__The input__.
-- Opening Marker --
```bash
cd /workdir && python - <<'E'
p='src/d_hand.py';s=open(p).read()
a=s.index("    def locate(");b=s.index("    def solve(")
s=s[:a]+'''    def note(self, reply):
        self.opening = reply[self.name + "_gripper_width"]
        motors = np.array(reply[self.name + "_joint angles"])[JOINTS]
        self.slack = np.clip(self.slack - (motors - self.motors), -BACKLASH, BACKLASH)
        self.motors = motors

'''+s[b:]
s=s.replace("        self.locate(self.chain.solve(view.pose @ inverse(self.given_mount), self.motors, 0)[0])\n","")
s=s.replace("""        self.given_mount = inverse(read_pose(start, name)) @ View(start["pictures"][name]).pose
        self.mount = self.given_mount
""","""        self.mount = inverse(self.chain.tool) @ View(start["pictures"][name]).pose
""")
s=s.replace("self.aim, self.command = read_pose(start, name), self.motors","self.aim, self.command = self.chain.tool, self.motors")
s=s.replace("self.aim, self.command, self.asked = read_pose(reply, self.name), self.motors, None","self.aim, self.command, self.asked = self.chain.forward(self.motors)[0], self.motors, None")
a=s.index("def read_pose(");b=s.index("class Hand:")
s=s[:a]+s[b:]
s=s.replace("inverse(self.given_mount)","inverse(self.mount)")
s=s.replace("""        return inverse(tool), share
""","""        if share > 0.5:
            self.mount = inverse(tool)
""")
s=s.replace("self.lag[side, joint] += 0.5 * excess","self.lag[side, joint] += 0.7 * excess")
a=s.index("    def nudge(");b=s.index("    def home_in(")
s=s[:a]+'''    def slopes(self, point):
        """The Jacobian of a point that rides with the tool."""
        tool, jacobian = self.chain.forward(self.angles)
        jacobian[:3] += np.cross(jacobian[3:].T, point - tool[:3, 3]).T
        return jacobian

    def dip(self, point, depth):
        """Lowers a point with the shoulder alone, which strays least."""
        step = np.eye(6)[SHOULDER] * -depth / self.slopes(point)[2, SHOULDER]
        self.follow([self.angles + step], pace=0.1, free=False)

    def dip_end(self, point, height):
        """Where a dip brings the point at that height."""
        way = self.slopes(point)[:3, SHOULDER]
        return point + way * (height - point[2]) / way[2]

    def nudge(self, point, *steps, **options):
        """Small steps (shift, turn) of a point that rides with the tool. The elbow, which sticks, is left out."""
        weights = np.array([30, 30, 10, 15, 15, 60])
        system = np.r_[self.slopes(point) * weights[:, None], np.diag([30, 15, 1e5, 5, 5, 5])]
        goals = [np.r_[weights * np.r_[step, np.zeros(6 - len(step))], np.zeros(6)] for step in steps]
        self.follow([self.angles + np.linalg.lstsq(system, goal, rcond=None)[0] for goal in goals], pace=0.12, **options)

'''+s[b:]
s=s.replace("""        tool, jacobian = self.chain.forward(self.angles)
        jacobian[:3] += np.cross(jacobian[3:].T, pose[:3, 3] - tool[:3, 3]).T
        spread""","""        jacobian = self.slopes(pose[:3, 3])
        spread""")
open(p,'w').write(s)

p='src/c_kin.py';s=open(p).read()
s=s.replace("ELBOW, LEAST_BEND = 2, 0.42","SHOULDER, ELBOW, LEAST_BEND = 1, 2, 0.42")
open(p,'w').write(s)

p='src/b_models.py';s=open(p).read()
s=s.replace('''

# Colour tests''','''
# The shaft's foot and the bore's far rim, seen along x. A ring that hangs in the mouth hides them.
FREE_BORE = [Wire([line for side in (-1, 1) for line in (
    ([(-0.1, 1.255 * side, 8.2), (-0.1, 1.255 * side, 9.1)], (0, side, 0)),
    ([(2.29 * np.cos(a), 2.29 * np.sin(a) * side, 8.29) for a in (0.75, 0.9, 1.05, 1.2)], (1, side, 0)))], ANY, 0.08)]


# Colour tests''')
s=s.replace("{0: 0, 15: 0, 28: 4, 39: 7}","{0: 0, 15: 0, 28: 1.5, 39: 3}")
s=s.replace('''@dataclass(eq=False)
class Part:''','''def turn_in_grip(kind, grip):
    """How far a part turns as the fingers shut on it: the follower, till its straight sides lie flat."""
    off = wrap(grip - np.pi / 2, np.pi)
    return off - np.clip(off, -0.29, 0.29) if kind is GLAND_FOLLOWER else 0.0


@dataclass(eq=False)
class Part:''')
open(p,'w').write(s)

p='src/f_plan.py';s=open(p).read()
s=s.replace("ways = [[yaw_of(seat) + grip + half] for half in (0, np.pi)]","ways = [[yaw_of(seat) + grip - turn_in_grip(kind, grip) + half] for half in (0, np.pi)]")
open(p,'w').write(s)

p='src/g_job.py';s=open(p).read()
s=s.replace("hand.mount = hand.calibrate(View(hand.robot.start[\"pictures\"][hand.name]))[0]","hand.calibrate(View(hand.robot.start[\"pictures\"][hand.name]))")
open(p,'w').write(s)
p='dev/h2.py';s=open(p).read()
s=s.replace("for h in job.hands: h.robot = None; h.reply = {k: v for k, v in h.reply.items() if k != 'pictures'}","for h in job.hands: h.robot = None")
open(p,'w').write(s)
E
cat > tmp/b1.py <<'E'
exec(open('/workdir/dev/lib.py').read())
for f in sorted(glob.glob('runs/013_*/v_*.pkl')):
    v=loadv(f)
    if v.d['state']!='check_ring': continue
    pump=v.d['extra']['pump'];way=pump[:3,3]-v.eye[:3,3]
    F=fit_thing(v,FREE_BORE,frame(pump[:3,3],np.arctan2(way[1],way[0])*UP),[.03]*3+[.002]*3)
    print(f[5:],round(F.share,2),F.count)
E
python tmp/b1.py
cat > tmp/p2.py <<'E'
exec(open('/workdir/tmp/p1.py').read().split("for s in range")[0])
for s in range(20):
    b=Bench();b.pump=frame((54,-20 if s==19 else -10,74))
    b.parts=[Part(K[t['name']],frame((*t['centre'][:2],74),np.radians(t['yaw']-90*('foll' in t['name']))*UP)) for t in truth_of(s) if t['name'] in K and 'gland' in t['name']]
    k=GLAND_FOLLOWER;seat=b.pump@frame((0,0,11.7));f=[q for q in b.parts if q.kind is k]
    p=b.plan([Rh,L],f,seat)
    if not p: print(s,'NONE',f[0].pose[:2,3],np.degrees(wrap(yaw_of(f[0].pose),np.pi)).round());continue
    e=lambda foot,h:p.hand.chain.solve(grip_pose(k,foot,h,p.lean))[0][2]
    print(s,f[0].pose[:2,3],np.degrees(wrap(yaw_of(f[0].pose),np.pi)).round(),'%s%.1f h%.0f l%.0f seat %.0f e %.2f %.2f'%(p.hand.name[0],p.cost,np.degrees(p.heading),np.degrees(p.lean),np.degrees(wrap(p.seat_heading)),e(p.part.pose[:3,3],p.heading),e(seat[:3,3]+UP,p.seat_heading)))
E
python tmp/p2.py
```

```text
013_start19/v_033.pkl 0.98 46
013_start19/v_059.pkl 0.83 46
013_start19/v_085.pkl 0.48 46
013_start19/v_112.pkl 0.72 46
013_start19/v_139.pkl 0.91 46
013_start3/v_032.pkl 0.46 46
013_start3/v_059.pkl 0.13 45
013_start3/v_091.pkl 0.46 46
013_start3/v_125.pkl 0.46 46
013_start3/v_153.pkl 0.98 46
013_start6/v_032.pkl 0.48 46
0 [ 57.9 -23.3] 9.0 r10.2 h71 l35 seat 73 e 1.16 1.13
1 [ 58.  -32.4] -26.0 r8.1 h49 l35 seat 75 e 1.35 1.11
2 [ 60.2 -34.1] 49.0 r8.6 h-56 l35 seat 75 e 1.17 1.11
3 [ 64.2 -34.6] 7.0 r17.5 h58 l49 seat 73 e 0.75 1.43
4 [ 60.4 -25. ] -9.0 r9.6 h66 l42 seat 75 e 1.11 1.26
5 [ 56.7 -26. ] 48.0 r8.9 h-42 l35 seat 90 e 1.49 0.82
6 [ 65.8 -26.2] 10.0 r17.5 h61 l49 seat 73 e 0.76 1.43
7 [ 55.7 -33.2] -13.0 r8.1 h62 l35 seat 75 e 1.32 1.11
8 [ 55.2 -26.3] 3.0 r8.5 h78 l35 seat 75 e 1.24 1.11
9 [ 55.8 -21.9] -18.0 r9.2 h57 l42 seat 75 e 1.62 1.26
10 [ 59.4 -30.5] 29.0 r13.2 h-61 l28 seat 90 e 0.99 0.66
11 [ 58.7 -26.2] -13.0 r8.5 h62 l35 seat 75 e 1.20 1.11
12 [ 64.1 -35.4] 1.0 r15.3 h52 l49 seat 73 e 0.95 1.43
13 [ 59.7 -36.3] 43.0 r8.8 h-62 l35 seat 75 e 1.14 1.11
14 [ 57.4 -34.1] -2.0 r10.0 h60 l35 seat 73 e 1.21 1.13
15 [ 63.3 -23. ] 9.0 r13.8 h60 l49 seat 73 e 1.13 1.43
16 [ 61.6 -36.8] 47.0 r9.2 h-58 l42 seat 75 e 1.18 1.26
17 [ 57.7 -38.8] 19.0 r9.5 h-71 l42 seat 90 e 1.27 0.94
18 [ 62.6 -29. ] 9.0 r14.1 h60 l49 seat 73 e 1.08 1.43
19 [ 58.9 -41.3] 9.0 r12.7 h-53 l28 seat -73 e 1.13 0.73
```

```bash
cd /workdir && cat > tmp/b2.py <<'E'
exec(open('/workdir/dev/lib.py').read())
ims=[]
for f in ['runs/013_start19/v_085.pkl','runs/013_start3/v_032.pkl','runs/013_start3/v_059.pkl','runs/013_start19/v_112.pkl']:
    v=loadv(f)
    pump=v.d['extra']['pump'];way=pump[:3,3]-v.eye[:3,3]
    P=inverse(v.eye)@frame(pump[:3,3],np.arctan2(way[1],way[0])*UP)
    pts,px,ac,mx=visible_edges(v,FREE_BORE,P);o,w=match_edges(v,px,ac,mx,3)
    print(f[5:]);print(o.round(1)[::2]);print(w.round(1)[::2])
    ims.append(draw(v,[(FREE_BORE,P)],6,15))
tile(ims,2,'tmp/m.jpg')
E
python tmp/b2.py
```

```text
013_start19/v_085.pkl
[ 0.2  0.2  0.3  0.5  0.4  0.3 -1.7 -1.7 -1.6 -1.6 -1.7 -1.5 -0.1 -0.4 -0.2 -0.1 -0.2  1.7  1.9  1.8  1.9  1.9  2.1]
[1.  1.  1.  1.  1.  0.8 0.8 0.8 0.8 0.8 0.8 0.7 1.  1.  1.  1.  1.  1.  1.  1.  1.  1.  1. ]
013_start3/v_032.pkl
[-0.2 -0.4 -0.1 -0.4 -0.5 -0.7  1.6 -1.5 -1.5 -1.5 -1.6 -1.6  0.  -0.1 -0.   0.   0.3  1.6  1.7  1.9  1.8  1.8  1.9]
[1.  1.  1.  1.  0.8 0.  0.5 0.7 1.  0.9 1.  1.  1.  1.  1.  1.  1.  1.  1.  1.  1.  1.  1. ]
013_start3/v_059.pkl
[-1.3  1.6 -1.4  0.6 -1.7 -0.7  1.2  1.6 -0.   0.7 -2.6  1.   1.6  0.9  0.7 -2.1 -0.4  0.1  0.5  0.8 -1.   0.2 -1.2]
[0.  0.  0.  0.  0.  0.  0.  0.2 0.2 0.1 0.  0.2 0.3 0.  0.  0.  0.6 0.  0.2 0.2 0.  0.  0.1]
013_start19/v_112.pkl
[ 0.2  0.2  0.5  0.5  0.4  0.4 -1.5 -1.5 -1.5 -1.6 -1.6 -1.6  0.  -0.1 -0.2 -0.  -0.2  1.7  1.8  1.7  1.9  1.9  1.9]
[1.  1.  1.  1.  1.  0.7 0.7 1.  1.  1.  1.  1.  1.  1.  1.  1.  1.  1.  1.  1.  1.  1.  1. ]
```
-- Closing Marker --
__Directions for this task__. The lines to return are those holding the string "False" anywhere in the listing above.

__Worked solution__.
        self.follow([self.angles + step], pace=0.1, free=False)
s=s.replace('''@dataclass(eq=False)
@dataclass(eq=False)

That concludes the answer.